Why do I have to answer? Isn’t this a violation of my privacy? Perhaps, but it doesn’t matter at the moment, because the proceedings are authorized under an article of the law approved by the National Assembly. And since when has this article existed? Allow me to remind you that five years ago it was amended in view of the panic unleashed by the other virus. Or have you forgotten that this country was second in case numbers and the death rate was 30%?
And if I say no? There is no choice but to answer: your secrets, or the possibility of the virus multiplying in silence among the population; the chance of an eventual death. So, contacts are established, people who were within two meters of the patient at least fifteen minutes after they began to show the first symptoms. A face-to-face encounter, or an exchange of fluids, is considered a definite contact.

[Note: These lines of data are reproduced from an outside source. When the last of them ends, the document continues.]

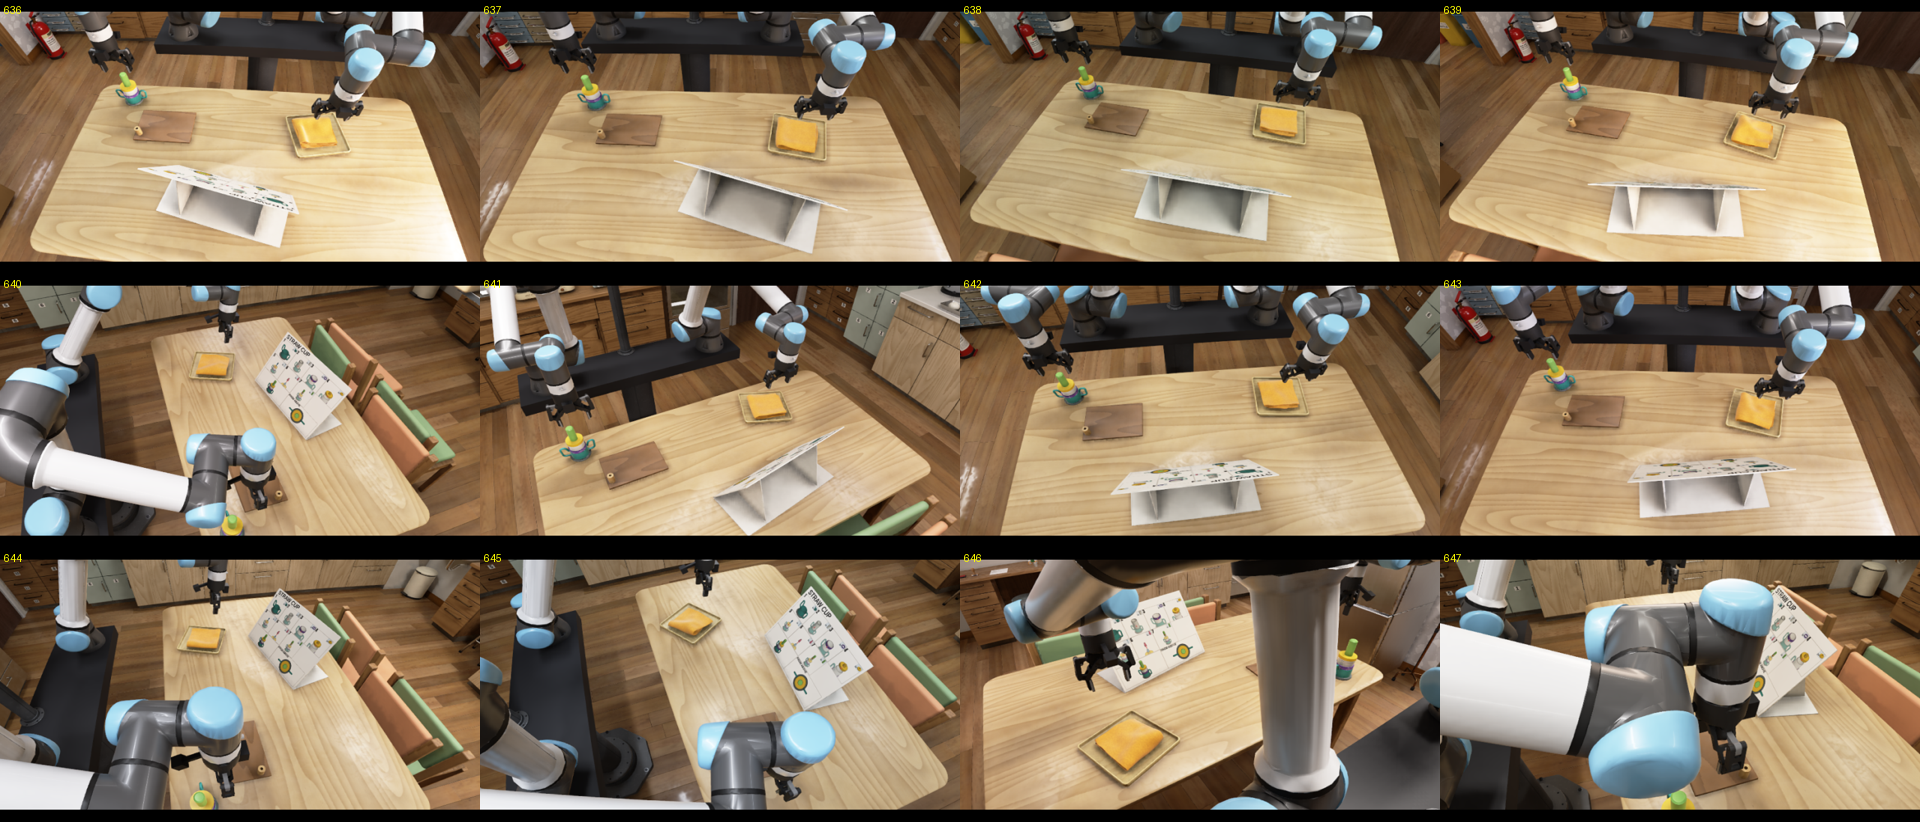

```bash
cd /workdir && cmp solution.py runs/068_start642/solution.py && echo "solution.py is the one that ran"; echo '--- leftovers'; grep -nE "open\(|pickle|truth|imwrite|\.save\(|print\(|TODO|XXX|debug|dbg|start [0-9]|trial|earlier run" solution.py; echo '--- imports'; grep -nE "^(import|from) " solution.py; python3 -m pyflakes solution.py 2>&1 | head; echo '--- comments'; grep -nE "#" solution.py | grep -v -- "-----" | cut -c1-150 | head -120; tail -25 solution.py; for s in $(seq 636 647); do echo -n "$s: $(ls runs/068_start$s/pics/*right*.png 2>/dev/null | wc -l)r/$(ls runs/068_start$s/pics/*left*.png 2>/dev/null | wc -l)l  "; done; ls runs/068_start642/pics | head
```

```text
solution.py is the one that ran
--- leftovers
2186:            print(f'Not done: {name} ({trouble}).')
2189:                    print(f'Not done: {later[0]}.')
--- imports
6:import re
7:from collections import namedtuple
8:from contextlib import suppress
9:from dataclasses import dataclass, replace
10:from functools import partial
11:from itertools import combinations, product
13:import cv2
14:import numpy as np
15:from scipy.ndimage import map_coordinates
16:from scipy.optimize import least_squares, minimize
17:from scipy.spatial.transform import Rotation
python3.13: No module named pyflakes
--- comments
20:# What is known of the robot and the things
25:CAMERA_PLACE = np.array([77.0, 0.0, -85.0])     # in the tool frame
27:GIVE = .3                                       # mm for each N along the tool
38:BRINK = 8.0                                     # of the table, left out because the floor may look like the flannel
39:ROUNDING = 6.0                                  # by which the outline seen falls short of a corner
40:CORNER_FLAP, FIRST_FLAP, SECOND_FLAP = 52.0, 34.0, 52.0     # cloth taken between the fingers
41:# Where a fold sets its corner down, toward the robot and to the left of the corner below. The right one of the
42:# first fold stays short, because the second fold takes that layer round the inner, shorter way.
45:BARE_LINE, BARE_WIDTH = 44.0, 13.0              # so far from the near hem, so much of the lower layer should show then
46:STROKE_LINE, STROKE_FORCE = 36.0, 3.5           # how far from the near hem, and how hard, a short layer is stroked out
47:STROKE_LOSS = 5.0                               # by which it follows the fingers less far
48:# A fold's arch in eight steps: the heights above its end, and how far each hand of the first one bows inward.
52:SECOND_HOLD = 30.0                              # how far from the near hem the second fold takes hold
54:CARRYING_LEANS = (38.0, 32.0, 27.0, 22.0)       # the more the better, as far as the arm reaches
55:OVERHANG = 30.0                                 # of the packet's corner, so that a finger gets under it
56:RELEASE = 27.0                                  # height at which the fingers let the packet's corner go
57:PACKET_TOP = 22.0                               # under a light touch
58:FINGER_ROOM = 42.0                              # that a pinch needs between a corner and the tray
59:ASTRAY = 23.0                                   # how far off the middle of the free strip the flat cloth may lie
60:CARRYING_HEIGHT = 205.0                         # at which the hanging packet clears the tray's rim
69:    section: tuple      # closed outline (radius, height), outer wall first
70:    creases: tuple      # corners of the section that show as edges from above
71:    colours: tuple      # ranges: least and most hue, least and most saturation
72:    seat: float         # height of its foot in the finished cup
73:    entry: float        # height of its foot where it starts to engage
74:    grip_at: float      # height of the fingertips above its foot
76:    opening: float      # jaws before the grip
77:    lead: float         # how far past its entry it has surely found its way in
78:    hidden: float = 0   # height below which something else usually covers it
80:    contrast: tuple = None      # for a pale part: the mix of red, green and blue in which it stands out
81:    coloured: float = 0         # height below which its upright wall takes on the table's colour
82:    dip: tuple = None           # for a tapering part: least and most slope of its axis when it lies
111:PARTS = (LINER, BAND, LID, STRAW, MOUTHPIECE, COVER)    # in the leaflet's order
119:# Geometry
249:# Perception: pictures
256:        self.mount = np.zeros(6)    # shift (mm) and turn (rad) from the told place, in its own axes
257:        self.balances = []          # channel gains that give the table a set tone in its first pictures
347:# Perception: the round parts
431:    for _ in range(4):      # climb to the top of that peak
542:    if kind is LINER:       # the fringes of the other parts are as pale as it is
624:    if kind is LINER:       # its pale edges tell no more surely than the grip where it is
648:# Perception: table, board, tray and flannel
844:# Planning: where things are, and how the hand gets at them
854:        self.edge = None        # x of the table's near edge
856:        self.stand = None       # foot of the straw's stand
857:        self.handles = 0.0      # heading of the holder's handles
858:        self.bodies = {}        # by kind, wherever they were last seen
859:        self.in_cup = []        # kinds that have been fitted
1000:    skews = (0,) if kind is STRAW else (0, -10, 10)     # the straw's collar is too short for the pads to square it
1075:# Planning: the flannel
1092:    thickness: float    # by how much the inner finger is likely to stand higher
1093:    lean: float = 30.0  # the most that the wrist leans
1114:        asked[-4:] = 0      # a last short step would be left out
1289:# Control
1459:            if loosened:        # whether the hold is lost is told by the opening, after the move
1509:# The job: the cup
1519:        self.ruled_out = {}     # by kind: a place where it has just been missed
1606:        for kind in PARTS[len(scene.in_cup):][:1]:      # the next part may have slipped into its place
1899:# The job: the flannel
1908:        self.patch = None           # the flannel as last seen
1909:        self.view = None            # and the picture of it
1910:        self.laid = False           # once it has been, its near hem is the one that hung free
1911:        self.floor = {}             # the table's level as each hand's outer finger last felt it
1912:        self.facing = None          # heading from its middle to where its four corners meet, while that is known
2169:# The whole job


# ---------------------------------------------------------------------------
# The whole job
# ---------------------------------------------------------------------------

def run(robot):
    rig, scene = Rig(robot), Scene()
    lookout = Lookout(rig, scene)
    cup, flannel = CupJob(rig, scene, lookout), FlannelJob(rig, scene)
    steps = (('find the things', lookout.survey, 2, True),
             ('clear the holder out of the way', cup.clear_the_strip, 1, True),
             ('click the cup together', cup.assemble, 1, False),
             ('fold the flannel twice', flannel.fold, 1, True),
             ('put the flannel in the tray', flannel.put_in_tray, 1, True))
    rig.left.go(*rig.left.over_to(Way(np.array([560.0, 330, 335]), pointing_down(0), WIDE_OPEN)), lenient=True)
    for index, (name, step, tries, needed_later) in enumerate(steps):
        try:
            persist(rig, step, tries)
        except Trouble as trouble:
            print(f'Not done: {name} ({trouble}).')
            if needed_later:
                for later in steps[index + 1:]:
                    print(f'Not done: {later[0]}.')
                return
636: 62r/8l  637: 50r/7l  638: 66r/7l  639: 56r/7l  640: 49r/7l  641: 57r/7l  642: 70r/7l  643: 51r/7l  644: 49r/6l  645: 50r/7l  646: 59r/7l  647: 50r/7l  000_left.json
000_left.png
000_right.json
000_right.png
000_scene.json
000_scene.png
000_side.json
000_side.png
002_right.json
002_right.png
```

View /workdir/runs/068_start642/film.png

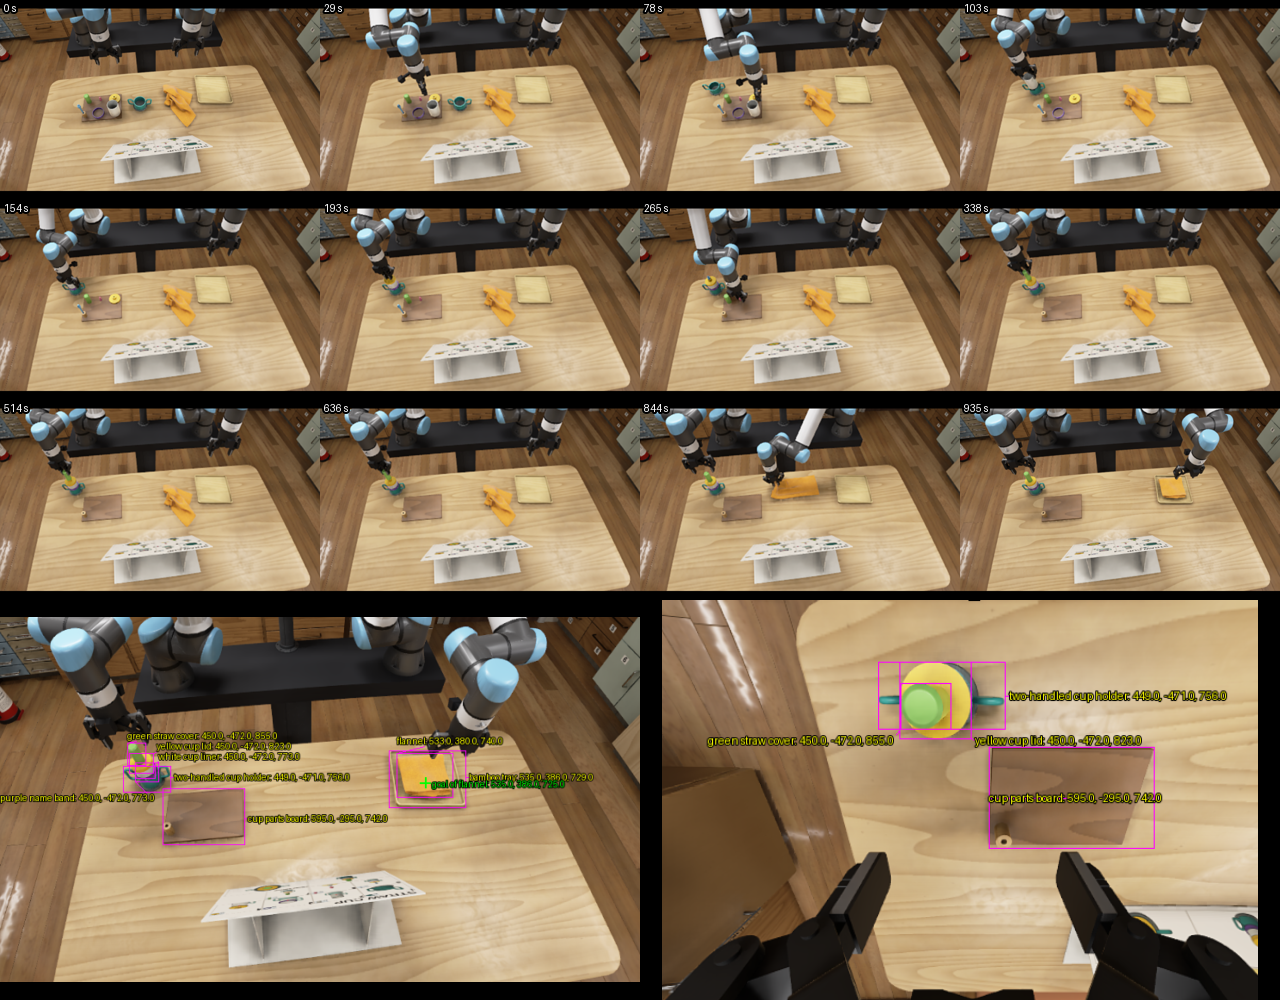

Once the contact list is complete, detectives and agents of the KCDC (the Korea Centers for Disease Control and Prevention) go out in search of each and every one, to give them the test. They make phone calls, send text messages, scope out alleyways, knock on doors. Meanwhile, the complete itinerary—including the sex and age of the infected person, but not their name—is published on an official website so members of the public know, if they were close and they show symptoms, to call the emergency line. Someone is always watching us. But we are also eager to see without being seen, to know about other lives while revealing nothing about our own. How about that hotel where that man went before he showed symptoms? Is it really a hotel, or one of the so-called “love hotels” where certain couples meet?
*
I go out to get a sweet bean bun for breakfast. I count the closed-circuit cameras between my apartment and the minimarket on the corner. In two hundred meters, I identify an official police device—if I get close, a voice reminds me not to litter in this sector—and four cameras at the entrances to restaurants and shops. In Korea, robberies are so rare you could count them on a child’s abacus. In the minimarket, with my sweet bean bun in hand, I pass my debit card to the lady at the register. It costs just 3,000 won (less than three euros). I’m just like any Korean in that I almost never pay in cash. I go weeks without seeing a single paper bill. Really, the KCDC investigators have easy jobs. We leave breadcrumbs in our path and don’t know it.
*
The cubital fossa. That’s the name of the fold in your elbow where you have to sneeze. I search for it on an engraving we bought on a trip, one of our little treasures. It was once part of an old anatomy treatise by Juan Valverde, dating from 1608. Now it’s hanging in the corridor between the bathroom and the living room. Every time I walk past, I spend a few seconds looking at it. In the engraving, some of the muscles of a man’s extremities are peeling off like the wilting leaves of an aloe. A couple of them fall from his legs and blend in with the plants and rocks on the ground. It’s as beautiful as it is terrifying.
*
I have to start planning my translation classes. Soon, the government institute I work for will be starting its semester. I think about possible lectures. I remember City of Ash and Red by Pyun Hye-Jeong. On the first page I read, not untroubled: “The man figured the news back home was right: no matter how strong the virus was, he had nothing to worry about as long as he kept his hands clean.”